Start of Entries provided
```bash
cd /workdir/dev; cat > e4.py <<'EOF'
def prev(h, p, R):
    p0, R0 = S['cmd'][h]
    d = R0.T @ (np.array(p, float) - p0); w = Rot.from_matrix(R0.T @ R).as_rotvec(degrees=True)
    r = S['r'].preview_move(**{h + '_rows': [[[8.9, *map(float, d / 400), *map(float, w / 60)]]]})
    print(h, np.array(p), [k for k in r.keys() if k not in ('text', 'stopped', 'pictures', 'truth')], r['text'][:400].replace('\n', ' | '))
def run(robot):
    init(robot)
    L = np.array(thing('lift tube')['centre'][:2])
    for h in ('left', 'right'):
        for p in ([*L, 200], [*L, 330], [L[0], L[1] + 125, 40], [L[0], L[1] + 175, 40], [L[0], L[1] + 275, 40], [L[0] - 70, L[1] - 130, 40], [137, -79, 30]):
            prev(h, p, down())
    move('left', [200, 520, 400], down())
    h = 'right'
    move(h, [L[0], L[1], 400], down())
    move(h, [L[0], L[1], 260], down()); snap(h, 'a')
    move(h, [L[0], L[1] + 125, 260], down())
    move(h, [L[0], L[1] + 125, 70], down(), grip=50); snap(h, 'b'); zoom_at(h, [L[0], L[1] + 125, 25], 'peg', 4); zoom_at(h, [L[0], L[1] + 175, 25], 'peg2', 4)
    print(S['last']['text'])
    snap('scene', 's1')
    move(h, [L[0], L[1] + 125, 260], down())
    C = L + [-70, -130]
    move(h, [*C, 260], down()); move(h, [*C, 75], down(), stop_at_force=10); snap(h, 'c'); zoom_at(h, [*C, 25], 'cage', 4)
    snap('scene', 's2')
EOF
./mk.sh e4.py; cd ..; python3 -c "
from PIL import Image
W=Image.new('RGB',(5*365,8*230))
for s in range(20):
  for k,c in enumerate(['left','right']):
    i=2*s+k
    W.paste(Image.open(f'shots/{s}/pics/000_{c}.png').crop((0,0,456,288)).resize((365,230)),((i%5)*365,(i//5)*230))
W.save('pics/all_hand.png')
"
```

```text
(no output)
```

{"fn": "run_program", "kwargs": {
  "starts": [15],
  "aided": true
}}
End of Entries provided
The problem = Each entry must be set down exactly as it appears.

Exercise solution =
```bash
cd /workdir/dev; cat > e4.py <<'EOF'
def prev(h, p, R):
    p0, R0 = S['cmd'][h]
    d = R0.T @ (np.array(p, float) - p0); w = Rot.from_matrix(R0.T @ R).as_rotvec(degrees=True)
    r = S['r'].preview_move(**{h + '_rows': [[[8.9, *map(float, d / 400), *map(float, w / 60)]]]})
    print(h, np.array(p), [k for k in r.keys() if k not in ('text', 'stopped', 'pictures', 'truth')], r['text'][:400].replace('\n', ' | '))
def run(robot):
    init(robot)
    L = np.array(thing('lift tube')['centre'][:2])
    for h in ('left', 'right'):
        for p in ([*L, 200], [*L, 330], [L[0], L[1] + 125, 40], [L[0], L[1] + 175, 40], [L[0], L[1] + 275, 40], [L[0] - 70, L[1] - 130, 40], [137, -79, 30]):
            prev(h, p, down())
    move('left', [200, 520, 400], down())
    h = 'right'
    move(h, [L[0], L[1], 400], down())
    move(h, [L[0], L[1], 260], down()); snap(h, 'a')
    move(h, [L[0], L[1] + 125, 260], down())
    move(h, [L[0], L[1] + 125, 70], down(), grip=50); snap(h, 'b'); zoom_at(h, [L[0], L[1] + 125, 25], 'peg', 4); zoom_at(h, [L[0], L[1] + 175, 25], 'peg2', 4)
    print(S['last']['text'])
    snap('scene', 's1')
    move(h, [L[0], L[1] + 125, 260], down())
    C = L + [-70, -130]
    move(h, [*C, 260], down()); move(h, [*C, 75], down(), stop_at_force=10); snap(h, 'c'); zoom_at(h, [*C, 25], 'cage', 4)
    snap('scene', 's2')
EOF
./mk.sh e4.py; cd ..; python3 -c "
from PIL import Image
W=Image.new('RGB',(5*365,8*230))
for s in range(20):
  for k,c in enumerate(['left','right']):
    i=2*s+k
    W.paste(Image.open(f'shots/{s}/pics/000_{c}.png').crop((0,0,456,288)).resize((365,230)),((i%5)*365,(i//5)*230))
W.save('pics/all_hand.png')
"
```

```text
(no output)
```

{"fn": "run_program", "kwargs": {
  "starts": [15],
  "aided": true
}}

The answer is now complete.